While in Edinburgh he had come under the influence of Sir James Young Simpson, professor of midwifery, and so distinguished himself that after his graduation, was appointed as his assistant. One year later, Matthews Duncan played an important part with Simpson in the discovery of the anaesthetic properties of chloroform. Shortly afterwards, he began practice in Edinburgh, and in 1853 began a course of lectures on midwifery at the Extramural School. His lectures were both practical and scientific and he soon had an international reputation in obstetrics. He was elected Fellow of the Royal Society and Fellow of the Royal College of Physicians, Edinburgh, and in 1861 was appointed physician to the Royal Infirmary.

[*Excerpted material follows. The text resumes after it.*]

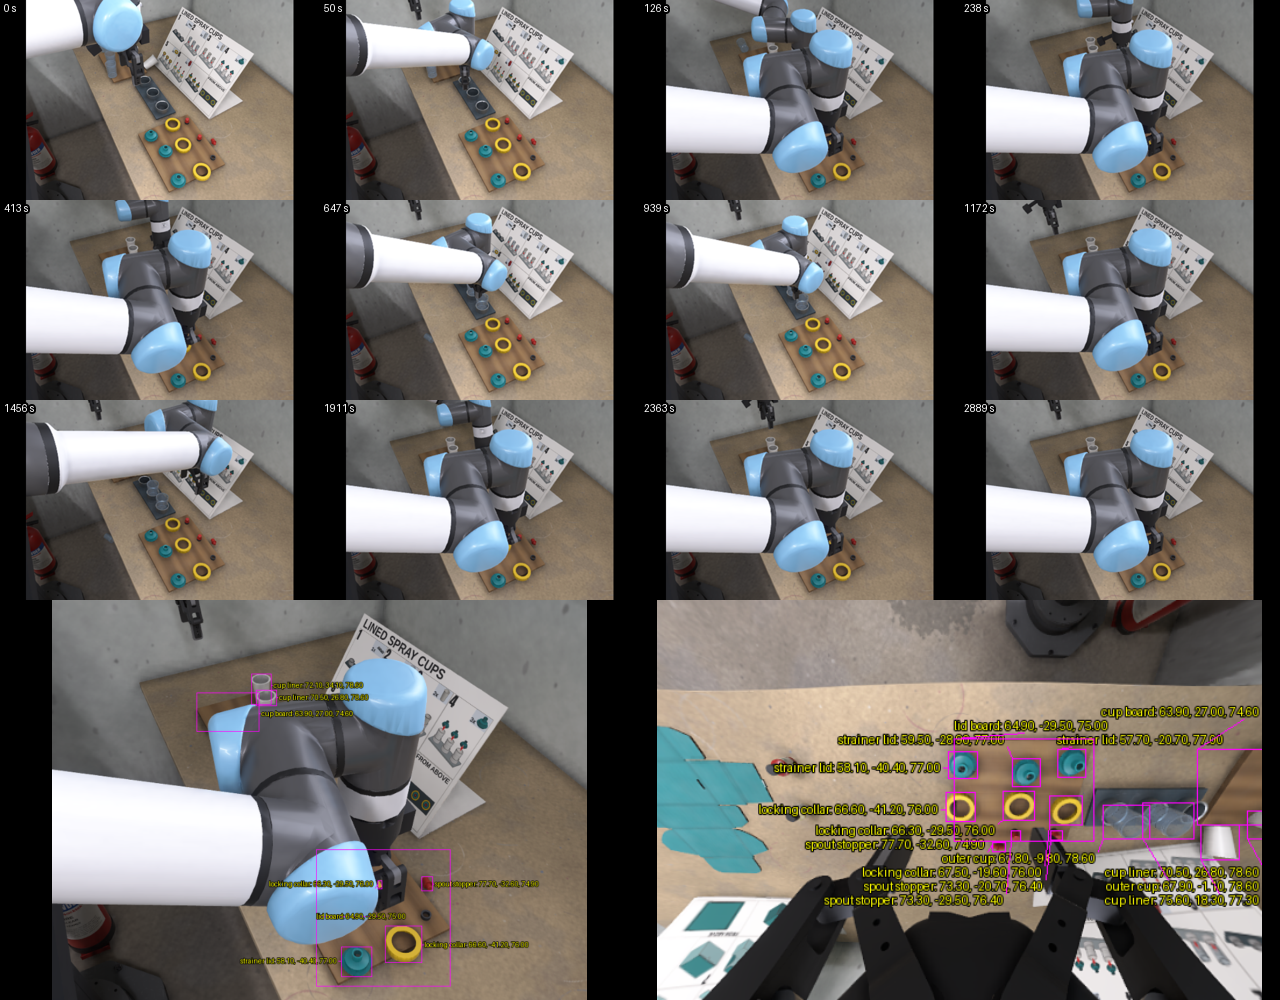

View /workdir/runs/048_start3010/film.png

He was also greatly instrumental in founding the Royal Hospital for Sick Children in Edinburgh (fig 1).

Figure 1

Dr James Matthews Duncan, 1826-90.

He delighted in research which he pursued with single-minded energy. His clinical instinct was intuitive and he rarely needed to retract anything he had written or said. Speaking fluent French and German, he was also widely read. It was he who coined the term “missed abortion” and he also described the method of placental separation. His memory was remarkable, his erudition encyclopaedic, and he was a prolific author. Besides his Clinical Lectures on Diseases in Women, his best known works include Researches into Puerperal Mortality, Fecundity, Fertility and Sterility, and Researches in Obstetrics and the Mechanism of Natural …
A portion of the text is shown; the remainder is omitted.